For a while, the only place that will feel like home is the place where there is the most hikers. Go there. Be with them. Eventually, you will all find your “new Katahdin”—your new goal, new purpose—and you will support each other as your pursue those dreams. But for that brief time, cling to each other.
Let People In
I know I just said cling to your tramily, but also learn how to let others in. I spent far too much time trying to hide my depression when I got home. I put on a brave face and stoically cruised Craigslist for jobs and kept conversation in the safe zone of immediate plans and career goals.
I didn’t talk about the end of my hike or the end of my trail relationship. I didn’t talk about the friends that were so far away that I felt like a piece of me was missing. I didn’t talk about the fact that I felt broken, weird, like I no longer fit in the world. As a result, I felt crushed by the weight of my sadness. My family is wonderfully supportive, and I bet yours is, too. Trust them. Let them in. Ask someone to help you carry your burden until you find a place to land and you can shuck it off, once and for all.
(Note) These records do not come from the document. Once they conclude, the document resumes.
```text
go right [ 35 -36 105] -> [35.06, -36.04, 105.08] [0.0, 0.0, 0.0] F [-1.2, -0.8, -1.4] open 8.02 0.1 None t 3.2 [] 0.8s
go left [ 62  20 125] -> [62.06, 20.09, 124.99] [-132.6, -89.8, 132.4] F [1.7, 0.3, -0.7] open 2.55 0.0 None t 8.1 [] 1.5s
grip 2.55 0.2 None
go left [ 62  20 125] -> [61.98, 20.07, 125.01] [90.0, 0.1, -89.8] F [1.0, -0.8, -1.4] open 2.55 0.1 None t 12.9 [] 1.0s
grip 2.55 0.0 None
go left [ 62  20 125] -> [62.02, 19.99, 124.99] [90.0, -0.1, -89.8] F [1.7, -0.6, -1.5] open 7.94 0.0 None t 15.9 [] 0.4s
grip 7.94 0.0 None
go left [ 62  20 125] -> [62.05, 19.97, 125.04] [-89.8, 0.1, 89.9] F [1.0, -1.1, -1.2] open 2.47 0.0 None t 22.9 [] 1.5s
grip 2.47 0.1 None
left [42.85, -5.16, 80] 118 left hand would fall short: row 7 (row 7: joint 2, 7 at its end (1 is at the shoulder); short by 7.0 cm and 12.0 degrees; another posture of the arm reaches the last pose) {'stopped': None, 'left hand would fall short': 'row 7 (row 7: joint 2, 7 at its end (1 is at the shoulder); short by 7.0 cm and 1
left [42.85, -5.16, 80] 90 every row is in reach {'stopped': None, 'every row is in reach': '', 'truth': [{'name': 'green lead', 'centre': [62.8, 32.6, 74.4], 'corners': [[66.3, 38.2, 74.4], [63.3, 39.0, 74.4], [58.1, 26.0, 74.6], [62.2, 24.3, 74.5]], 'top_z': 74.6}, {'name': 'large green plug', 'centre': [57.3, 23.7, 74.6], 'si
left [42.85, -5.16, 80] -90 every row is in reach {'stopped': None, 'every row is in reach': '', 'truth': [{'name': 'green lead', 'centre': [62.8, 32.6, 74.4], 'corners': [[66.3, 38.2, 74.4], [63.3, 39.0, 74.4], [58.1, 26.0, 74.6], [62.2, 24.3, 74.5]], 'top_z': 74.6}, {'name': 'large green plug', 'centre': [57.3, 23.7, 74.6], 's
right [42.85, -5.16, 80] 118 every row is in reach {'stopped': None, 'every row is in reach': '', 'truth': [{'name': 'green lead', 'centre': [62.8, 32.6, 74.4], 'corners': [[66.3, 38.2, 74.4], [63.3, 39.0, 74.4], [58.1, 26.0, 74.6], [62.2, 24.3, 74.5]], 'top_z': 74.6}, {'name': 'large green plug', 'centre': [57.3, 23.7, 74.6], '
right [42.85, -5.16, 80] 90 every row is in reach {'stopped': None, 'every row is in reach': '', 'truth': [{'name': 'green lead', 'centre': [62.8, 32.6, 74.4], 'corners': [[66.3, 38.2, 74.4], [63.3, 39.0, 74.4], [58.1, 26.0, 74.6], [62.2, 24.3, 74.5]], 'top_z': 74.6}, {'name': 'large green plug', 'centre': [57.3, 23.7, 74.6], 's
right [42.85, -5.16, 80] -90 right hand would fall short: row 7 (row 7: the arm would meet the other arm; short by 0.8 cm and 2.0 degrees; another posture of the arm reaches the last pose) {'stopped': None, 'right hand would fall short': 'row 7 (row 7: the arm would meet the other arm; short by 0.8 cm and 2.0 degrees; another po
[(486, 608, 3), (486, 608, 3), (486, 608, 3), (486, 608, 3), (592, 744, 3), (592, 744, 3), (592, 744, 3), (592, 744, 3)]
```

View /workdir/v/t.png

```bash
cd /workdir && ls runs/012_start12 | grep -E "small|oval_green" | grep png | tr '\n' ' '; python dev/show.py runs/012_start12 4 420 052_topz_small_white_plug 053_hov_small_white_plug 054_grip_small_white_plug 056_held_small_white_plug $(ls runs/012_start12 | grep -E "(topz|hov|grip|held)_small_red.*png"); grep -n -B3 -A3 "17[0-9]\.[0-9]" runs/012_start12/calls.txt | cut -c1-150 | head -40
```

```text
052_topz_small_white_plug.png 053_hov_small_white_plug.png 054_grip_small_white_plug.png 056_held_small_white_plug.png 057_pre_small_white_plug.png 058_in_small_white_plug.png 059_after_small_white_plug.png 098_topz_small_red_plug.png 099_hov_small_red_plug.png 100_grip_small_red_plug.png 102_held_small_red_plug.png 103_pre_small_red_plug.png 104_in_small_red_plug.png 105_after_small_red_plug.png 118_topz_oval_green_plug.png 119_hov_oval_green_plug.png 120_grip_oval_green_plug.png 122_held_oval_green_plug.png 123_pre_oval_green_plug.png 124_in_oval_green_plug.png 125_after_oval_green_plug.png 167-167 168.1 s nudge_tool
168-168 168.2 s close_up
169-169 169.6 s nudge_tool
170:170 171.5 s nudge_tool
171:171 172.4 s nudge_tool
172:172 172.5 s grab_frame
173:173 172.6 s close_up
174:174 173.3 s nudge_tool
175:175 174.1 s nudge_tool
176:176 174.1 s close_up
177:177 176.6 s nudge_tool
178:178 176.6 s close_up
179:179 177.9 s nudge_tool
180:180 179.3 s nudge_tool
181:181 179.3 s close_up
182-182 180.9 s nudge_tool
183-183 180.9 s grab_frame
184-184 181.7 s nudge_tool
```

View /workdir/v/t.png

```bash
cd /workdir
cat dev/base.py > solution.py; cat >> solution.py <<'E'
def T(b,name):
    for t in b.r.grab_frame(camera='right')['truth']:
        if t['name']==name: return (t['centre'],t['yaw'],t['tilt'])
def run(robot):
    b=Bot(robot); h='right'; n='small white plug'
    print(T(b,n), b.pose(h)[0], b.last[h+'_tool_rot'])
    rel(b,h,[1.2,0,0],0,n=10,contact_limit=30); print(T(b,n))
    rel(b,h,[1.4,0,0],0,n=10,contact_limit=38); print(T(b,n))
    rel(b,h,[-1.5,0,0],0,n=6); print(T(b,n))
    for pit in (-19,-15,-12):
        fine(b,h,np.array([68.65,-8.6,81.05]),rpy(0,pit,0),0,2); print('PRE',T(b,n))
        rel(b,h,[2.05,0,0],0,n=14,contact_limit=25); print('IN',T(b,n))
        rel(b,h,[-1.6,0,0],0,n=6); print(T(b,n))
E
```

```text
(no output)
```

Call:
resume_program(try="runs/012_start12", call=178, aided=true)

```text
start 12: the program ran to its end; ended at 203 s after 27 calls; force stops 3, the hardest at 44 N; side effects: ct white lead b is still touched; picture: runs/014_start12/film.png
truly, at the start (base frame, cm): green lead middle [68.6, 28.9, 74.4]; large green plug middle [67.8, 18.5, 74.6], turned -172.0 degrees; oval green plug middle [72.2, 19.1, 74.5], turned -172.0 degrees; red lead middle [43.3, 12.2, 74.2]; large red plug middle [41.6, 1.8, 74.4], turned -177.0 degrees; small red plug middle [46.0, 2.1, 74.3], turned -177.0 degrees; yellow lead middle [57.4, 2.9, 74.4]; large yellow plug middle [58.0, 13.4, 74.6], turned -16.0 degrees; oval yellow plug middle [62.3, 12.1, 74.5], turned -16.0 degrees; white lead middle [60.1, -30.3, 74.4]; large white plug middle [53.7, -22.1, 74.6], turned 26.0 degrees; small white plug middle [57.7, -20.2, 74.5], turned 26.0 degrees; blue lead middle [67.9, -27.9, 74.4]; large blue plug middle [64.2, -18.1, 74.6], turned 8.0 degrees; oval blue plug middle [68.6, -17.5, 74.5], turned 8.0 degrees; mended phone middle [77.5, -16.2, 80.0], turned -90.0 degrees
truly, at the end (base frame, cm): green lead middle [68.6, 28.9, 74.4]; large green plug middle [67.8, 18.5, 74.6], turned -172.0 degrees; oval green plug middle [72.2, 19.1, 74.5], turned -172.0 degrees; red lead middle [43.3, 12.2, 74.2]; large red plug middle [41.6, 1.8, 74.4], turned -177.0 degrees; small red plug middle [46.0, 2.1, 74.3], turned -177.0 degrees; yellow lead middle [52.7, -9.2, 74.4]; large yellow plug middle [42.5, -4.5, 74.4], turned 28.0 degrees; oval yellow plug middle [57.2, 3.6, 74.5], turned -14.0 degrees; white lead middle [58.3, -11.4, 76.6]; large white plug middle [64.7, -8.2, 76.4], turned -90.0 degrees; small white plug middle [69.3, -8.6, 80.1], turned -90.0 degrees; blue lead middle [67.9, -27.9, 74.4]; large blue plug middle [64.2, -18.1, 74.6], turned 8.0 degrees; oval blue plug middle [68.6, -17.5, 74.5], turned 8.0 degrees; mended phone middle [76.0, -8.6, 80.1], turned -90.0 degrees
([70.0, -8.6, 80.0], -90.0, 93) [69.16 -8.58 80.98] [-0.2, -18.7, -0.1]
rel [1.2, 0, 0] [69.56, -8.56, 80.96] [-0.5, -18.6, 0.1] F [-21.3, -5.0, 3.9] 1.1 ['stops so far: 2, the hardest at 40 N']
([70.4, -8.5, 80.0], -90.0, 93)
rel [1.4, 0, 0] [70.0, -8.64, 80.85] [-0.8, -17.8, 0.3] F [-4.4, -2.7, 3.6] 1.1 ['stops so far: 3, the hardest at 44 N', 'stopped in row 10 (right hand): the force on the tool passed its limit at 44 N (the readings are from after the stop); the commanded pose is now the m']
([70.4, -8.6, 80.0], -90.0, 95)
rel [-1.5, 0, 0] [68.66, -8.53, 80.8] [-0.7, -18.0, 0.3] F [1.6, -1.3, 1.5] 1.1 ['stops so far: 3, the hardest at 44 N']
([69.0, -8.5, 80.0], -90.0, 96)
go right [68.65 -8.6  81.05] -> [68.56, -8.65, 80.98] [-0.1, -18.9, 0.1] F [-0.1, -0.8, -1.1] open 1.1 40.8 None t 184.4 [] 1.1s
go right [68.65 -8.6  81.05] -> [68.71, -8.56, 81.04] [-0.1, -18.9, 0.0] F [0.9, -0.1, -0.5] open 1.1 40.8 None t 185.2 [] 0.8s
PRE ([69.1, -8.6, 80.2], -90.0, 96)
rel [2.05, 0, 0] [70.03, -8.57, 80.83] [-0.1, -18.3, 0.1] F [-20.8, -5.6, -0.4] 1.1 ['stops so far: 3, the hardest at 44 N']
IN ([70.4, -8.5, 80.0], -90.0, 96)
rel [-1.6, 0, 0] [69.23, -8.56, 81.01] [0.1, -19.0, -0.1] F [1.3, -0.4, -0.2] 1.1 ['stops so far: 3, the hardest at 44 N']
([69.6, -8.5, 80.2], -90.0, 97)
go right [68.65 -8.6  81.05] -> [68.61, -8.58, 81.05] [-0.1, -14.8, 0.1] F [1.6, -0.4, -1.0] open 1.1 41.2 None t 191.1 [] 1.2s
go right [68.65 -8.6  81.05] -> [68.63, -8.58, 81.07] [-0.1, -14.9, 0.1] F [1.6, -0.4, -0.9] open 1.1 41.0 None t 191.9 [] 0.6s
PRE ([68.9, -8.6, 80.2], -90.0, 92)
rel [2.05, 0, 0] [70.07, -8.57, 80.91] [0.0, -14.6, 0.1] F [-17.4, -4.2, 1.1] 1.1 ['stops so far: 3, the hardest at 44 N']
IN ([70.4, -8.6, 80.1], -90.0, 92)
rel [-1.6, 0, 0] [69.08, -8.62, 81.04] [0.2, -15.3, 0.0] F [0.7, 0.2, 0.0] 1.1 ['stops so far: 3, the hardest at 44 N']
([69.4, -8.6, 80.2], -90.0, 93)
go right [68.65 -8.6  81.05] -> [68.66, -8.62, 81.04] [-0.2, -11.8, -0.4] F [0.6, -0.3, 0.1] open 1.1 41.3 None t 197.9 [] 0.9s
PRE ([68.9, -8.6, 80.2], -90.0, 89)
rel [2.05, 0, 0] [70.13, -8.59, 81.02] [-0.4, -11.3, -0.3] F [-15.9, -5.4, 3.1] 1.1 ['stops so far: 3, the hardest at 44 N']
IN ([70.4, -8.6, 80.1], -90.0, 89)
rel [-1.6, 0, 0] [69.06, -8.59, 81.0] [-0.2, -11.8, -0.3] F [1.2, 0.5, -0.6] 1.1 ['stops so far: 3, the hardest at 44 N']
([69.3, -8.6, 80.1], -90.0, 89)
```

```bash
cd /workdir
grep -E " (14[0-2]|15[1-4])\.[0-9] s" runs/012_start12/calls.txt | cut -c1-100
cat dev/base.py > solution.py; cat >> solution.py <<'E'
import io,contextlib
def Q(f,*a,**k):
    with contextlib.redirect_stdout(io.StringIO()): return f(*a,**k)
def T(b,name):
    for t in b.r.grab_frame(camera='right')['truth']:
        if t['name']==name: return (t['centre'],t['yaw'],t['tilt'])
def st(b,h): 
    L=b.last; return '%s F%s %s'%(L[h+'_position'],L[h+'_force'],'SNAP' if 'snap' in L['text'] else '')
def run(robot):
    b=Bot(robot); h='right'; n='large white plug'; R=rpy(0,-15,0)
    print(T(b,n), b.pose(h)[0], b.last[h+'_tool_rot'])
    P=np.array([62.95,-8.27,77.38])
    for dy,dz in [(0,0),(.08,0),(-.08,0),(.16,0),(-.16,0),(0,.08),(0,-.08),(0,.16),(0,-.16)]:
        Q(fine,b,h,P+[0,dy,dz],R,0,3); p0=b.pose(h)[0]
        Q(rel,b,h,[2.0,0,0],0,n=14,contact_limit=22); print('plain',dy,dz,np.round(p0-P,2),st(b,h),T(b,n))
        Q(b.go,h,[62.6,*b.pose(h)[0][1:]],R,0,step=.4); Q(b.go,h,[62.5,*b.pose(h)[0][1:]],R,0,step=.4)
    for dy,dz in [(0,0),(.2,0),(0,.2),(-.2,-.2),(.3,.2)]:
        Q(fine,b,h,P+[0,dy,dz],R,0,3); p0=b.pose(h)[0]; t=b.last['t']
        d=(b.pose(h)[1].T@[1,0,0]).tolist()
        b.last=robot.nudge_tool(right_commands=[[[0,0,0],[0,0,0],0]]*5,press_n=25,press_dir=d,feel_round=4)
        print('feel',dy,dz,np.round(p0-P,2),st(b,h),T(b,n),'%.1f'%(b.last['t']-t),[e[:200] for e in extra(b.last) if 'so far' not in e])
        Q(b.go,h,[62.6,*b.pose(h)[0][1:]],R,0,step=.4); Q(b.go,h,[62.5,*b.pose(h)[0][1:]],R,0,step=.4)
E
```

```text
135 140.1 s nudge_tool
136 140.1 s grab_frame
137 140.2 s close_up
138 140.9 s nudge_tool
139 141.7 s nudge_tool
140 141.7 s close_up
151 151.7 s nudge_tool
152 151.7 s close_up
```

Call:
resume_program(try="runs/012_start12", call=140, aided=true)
Don’t let yourself slide back into 60 hour work weeks and days of florescent lighting. Plan your next long hike. Find local parks to romp in. Explore your state parks. Take one- and two-night backpacking trips close to home. I admit this took me a while to get right. I had this notion that hiking was all go big or go home from here on out. I am thru hiker, hear me roar and all that. What I was missing was the beauty in being a day hiker. So, just get outside and get dirty. I promise you will feel better.
In light of recent tragedies, I don’t feel like I can in good conscience end this post on a lighthearted “oh, everything will be fine!” note. Sometimes things are not fine. Sometimes you cannot avoid or pull yourself out of the pit of depression once you have fallen into it. Please, know when to get help. Don’t let yourself struggle with depression—on the trail or off—for so long without help that you feel like giving up the hope of ever feeling normal again.
The hiking community is a unique and tightly knit bunch. We are here to support you and your hike—before and after. There are many other people who have gone through this struggle, or one like it, before you. Talk to them, to us.